Я приведу здесь еще слова, которые произносит Цезарь, когда ему приносят урну с прахом Помпея.
У греков есть иные красоты, но беру Вас в свидетели, монсеньор, такого рода красот у них нет.
Более того, я утверждаю, что эти люди, которые столь страстно любили свободу и столь часто говорили, что благородный образ мыслей возможен только в республике, даже о свободе научились бы говорить достойно из некоторых наших пьес, хоть они и написаны в лоне монархии.
Писатели нового времени, кроме того, чаще, чем греки, создавали сюжеты, основанные на чистом вымысле. У нас было много таких произведений во времена кардинала Ришелье, таков был его вкус, так же как вкус испанцев; он любил, чтобы автор старался прежде всего изобразить нравы и построить интригу, а уж потом давал имена действующим лицам, как поступают, сочиняя комедию. Та к работал он сам, когда хотел отдохнуть от бремени государственных забот. «Венцеслав» Ротру[461] написан всецело в его вкусе, и вся эта история – вымысел. Но автор хотел изобразить необузданного в своих страстях молодого человека с его хорошими и дурными качествами, нежного и слабохарактерного отца, и отчасти ему это удалось. «Сид» и «Ираклий»[462] тоже построены на заимствованных у испанцев вымышленных сюжетах. Правда, был некогда император по имени Ираклий, был испанский полководец по имени Сид, но почти все истории, которые им приписывают, ложны. В «Заире» и «Альзире»[463], о которых я осмеливаюсь упомянуть только для того, чтобы сослаться на известные примеры, вымышлено все, вплоть до имен. Я не понимаю после этого, как отец Брюмуа[464] мог сказать в своем «Театре греков», что трагедия не терпит вымышленных сюжетов и что в Афинах такие сюжеты никогда не допускались. Он изо всех сил старается найти причину тому, чего нет.

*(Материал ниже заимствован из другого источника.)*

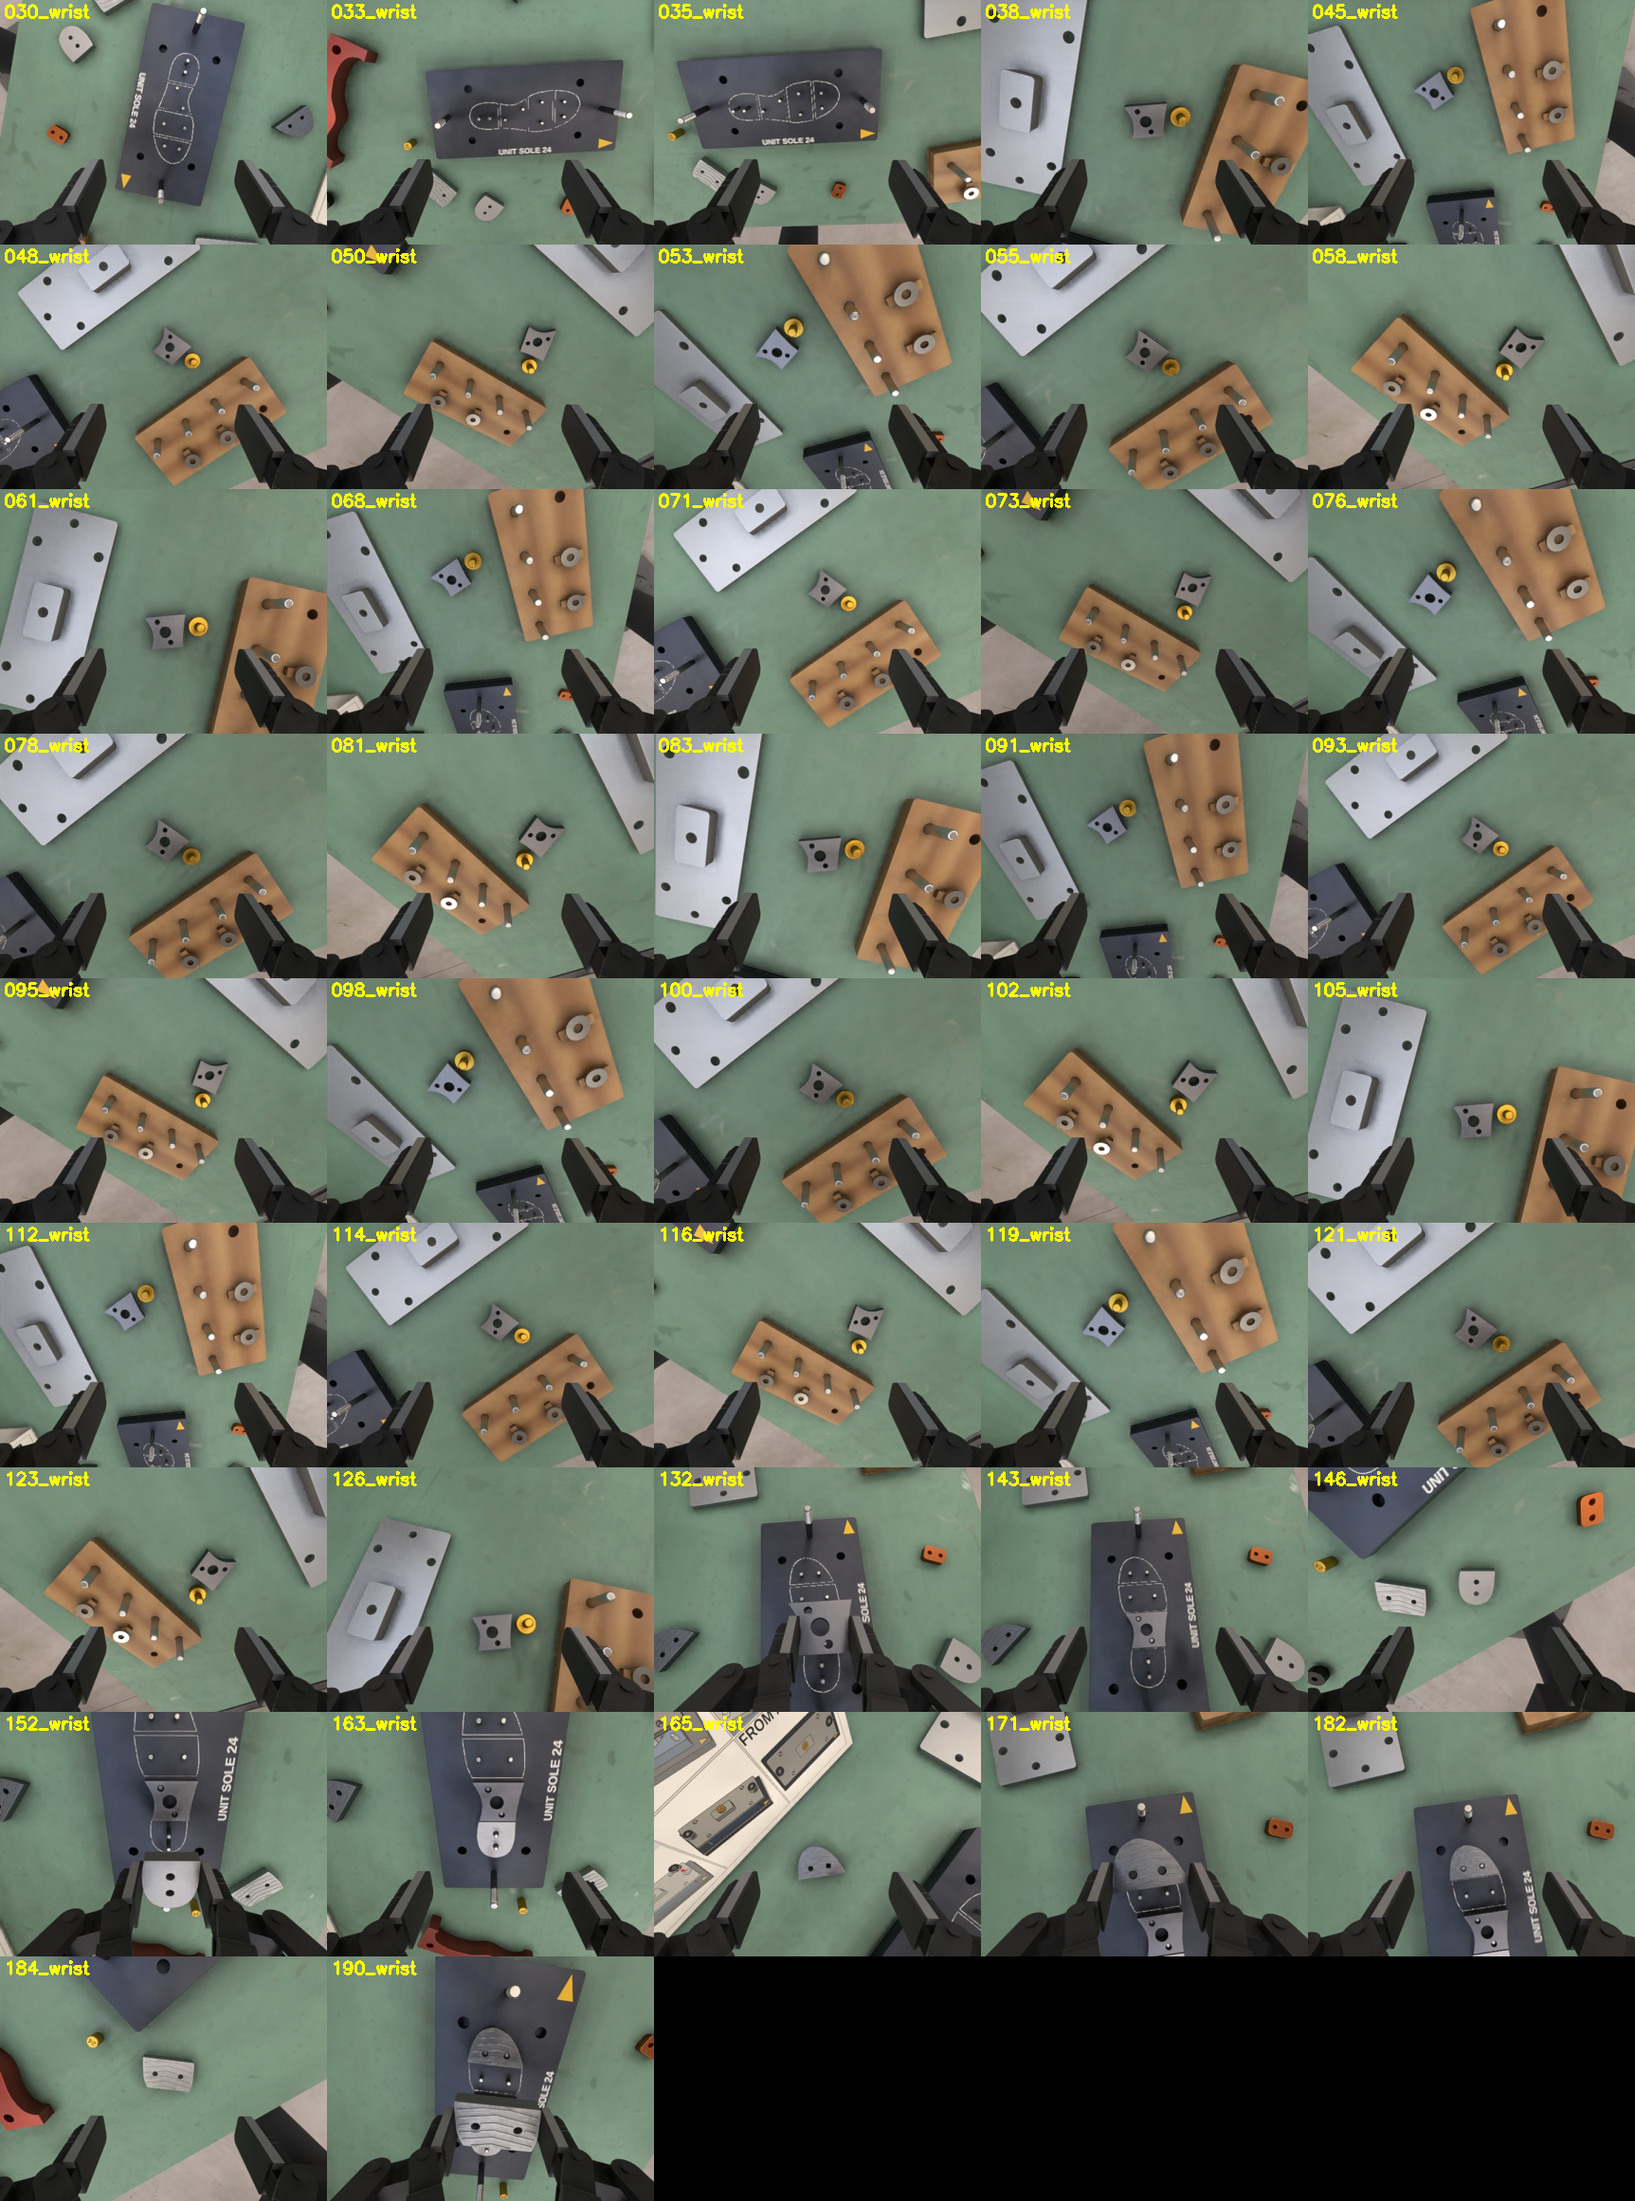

«Я полагаю, – говорит он, – что это объясняется природой человеческого ума. Его может затронуть только правдоподобное, между тем неправдоподобно, чтобы столь великие события, как те, которые изображаются в трагедии, были совершенно неизвестны; поэтому, если поэт измышляет весь сюжет, вплоть до имен, он восстанавливает против себя зрителя, которому все кажется невероятным, и пьеса за отсутствием правдоподобия не достигает эффекта».